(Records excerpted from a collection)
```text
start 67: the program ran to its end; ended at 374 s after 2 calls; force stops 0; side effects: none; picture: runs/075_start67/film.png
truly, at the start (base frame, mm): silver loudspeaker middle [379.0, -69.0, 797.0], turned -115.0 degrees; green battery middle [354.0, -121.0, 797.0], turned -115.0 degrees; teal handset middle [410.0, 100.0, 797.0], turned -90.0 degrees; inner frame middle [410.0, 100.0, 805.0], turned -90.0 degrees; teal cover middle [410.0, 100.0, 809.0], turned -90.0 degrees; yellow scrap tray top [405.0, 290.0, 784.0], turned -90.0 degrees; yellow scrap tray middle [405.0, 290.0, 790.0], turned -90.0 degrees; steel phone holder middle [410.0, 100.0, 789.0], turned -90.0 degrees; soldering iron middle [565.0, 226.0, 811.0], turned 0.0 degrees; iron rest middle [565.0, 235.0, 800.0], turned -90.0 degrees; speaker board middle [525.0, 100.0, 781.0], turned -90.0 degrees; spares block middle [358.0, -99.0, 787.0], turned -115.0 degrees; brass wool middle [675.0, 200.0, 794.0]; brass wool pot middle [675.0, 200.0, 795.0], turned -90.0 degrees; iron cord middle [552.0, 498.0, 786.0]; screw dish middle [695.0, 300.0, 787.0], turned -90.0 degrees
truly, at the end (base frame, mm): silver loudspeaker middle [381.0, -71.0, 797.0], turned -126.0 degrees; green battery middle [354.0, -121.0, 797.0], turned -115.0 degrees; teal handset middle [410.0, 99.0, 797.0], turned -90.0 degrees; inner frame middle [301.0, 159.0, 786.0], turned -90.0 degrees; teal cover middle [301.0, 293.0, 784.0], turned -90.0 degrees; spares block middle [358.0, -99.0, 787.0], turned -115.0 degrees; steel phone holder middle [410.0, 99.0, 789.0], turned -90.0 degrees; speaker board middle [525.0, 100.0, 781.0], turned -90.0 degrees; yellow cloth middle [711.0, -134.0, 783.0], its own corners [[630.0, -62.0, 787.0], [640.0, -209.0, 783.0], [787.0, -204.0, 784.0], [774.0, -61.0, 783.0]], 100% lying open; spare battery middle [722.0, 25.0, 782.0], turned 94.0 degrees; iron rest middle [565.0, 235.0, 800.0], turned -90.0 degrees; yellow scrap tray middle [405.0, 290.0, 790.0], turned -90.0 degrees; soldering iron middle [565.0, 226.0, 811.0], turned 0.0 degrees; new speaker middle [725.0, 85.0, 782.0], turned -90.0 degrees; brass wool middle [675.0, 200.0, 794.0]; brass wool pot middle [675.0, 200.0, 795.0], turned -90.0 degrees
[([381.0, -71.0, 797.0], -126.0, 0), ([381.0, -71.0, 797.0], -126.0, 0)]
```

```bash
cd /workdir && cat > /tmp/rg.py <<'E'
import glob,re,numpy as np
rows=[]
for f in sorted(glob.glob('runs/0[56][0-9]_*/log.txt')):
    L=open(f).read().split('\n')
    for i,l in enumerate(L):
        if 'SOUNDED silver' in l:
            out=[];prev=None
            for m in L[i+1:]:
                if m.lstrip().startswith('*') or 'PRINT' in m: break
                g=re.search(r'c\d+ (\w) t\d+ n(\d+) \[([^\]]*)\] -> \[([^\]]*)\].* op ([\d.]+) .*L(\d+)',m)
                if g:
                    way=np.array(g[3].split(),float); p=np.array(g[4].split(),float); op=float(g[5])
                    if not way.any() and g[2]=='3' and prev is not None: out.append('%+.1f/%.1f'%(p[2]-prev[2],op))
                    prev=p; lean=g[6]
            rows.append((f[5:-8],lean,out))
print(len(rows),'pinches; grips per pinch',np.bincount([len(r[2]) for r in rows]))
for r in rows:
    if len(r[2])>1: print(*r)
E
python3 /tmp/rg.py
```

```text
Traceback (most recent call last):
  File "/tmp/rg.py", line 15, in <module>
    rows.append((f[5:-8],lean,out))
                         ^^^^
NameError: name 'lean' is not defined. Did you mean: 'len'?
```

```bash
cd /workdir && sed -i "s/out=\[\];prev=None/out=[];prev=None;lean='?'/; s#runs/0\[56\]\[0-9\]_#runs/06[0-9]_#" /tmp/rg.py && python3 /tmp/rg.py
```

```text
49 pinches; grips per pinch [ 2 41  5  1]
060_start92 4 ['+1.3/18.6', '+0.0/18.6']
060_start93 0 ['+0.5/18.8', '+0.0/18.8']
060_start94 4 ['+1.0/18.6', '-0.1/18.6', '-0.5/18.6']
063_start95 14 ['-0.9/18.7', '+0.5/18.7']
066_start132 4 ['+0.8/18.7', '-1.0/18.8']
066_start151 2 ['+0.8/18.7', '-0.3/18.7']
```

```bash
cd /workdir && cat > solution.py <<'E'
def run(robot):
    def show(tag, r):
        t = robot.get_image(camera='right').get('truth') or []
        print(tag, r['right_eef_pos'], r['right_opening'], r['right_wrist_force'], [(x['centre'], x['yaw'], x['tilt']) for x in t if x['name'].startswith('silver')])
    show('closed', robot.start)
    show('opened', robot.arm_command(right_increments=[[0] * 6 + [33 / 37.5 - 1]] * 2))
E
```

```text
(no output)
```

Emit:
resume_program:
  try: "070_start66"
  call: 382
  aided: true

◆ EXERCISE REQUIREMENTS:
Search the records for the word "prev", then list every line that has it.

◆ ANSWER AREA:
            out=[];prev=None
                    if not way.any() and g[2]=='3' and prev is not None: out.append('%+.1f/%.1f'%(p[2]-prev[2],op))
                    prev=p; lean=g[6]
cd /workdir && sed -i "s/out=\[\];prev=None/out=[];prev=None;lean='?'/; s#runs/0\[56\]\[0-9\]_#runs/06[0-9]_#" /tmp/rg.py && python3 /tmp/rg.py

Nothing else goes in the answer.